Camera Settings

near clip

Type:floating point
Range:> 0
Default:1.0

This setting controls the distance to the near clipping plane. The value must be greater than zero. Values greater than approximately 18.0 will occasionally clip objects in the world in front of the character. Values greater than approximately 8.0 will clip the character’s hands in first person view and/or the back of their head in third person view.

This setting can only be configured by editing the settings configuration file.

small feature culling

Type:boolean
Range:True/False
Default:True

This setting determines whether objects that render to a few pixels or smaller will be culled (not drawn). It generally improves performance to enable this feature, and by definition the culled objects will be very small on screen. The size in pixels for an object to be considered ‘small’ is controlled by a separate setting.

This setting can only be configured by editing the settings configuration file.

small feature culling pixel size

Type:floating point
Range:> 0
Default:2.0

Controls the cutoff in pixels for the ‘small feature culling’ setting, which will have no effect if ‘small feature culling’ is disabled.

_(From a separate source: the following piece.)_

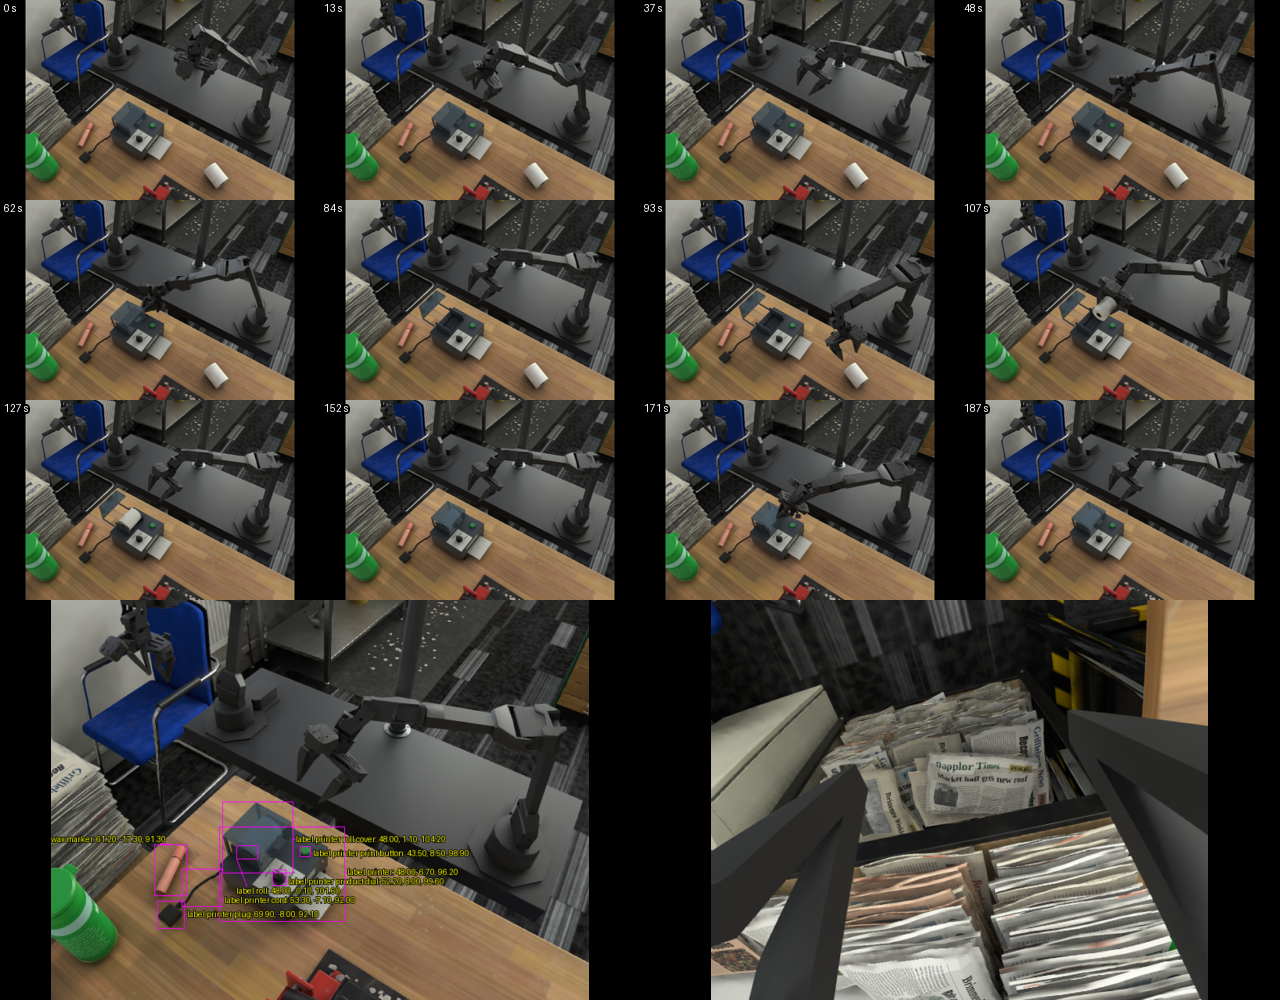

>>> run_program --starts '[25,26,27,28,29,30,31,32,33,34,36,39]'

This setting can only be configured by editing the settings configuration file.

viewing distance

Type:floating point
Range:> 0
Default:6656.0

This value controls the maximum visible distance (also called the far clipping plane). Larger values significantly improve rendering in exterior spaces, but also increase the amount of rendered geometry and significantly reduce the frame rate. This value interacts with the exterior cell load distance setting in that it’s probably undesired for this value to provide visibility into cells that have not yet been loaded. When cells are visible before loading, the geometry will “pop-in” suddenly, creating a jarring visual effect. To prevent this effect, this value must be less than:

(8192 * exterior cell load distance - 1024) * 0.93

The constant 8192 is the size of a cell, and 1024 is the threshold distance for loading a new cell. Additionally, the field of view setting also interacts with this setting because the view frustum end is a plane, so you can see further at the edges of the screen than you should be able to. This can be observed in game by looking at distant objects and rotating the camera so the objects are near the edge of the screen. As a result, this setting should further be reduced by a factor that depends on the field of view setting. In the default configuration this reduction is 7%, hence the factor of 0.93 above. Using this factor, approximate values recommended for other exterior cell load distance settings are:

Cells Viewing Distance
2 14285
3 21903
4 29522
5 35924

Reductions of up to 25% or more can be required to completely eliminate pop-in for wide fields of view and long viewing distances near the edges of the screen. Such situations are unusual and probably not worth the performance penalty introduced by loading geometry obscured by fog in the center of the screen. See RenderingManager::configureFog for the relevant source code.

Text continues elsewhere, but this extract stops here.